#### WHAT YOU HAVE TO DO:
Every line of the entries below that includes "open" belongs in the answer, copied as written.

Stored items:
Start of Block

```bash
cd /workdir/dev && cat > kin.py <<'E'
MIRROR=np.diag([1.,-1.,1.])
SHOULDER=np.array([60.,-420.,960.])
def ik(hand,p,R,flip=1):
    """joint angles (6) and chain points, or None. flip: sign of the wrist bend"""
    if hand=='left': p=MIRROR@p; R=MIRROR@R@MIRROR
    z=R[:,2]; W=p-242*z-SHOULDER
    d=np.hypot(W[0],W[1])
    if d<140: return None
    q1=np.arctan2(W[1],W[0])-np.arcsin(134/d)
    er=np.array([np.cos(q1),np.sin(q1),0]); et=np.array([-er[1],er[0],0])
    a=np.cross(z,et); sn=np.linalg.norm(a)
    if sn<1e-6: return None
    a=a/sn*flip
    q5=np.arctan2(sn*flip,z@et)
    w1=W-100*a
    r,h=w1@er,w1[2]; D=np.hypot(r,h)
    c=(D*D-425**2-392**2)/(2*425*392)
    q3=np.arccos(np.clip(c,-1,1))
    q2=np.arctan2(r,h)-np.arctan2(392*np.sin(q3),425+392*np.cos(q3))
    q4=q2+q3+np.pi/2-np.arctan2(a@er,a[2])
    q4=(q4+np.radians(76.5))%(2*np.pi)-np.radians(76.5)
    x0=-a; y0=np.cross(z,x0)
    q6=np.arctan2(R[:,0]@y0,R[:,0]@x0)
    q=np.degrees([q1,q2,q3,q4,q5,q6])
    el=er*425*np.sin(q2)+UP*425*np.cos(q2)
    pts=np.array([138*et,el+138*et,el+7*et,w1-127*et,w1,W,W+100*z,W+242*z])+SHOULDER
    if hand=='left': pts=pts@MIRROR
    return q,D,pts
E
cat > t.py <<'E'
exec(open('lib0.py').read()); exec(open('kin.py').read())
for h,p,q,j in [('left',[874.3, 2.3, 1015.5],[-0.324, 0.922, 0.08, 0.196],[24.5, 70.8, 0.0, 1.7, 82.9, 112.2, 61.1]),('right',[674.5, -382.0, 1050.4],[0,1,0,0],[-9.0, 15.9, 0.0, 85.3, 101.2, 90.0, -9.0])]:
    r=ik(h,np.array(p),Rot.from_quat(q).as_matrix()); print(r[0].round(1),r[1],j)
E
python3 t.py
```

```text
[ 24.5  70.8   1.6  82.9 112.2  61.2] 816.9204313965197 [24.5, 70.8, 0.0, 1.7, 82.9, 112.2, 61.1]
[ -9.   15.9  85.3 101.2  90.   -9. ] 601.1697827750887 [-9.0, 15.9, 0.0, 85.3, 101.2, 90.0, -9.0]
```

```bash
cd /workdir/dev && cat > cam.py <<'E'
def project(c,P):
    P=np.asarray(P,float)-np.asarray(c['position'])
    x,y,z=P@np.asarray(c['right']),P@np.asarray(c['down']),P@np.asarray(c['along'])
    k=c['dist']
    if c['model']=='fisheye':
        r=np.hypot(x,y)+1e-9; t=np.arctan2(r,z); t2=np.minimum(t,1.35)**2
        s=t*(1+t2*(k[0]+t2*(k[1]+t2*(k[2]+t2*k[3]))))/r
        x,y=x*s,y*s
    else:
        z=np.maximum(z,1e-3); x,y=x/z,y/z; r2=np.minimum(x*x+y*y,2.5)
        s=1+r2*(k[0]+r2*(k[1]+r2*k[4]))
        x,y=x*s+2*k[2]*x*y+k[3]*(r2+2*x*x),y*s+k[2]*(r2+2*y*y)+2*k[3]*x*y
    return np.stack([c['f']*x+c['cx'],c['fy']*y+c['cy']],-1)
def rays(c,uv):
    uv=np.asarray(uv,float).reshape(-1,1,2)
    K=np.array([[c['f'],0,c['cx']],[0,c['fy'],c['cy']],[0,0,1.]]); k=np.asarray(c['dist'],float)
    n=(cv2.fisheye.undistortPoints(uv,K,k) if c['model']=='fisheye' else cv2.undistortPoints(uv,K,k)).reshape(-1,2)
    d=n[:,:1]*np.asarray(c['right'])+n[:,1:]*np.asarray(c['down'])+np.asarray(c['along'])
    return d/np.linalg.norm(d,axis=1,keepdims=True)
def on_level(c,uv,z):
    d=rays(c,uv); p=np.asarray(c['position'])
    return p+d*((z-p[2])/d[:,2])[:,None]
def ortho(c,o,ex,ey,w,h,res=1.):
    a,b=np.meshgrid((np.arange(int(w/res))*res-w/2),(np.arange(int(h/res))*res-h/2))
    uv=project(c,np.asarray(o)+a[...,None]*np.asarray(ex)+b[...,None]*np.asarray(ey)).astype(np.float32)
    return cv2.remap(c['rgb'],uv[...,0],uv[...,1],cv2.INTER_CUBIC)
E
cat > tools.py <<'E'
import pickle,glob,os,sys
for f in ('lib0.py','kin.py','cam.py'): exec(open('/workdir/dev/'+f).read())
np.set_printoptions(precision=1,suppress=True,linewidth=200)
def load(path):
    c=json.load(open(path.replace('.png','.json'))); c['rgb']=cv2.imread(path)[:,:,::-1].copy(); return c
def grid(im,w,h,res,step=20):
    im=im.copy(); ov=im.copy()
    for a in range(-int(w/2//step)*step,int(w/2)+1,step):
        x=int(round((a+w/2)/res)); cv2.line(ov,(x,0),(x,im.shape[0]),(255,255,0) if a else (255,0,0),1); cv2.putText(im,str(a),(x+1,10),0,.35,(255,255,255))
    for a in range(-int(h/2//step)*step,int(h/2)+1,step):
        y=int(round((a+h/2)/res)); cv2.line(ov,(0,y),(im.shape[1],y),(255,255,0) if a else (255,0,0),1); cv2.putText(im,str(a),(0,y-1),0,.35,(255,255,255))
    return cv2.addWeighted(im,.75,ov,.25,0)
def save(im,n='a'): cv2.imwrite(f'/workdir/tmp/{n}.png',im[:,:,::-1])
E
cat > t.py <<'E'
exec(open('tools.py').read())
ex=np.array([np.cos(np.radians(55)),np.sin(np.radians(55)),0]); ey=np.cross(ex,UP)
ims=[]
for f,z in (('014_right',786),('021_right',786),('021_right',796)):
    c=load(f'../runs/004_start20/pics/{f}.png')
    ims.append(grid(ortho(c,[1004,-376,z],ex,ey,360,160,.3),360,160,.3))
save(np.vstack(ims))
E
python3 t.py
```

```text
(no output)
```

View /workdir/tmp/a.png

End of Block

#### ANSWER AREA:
exec(open('lib0.py').read()); exec(open('kin.py').read())
for f in ('lib0.py','kin.py','cam.py'): exec(open('/workdir/dev/'+f).read())
    c=json.load(open(path.replace('.png','.json'))); c['rgb']=cv2.imread(path)[:,:,::-1].copy(); return c
exec(open('tools.py').read())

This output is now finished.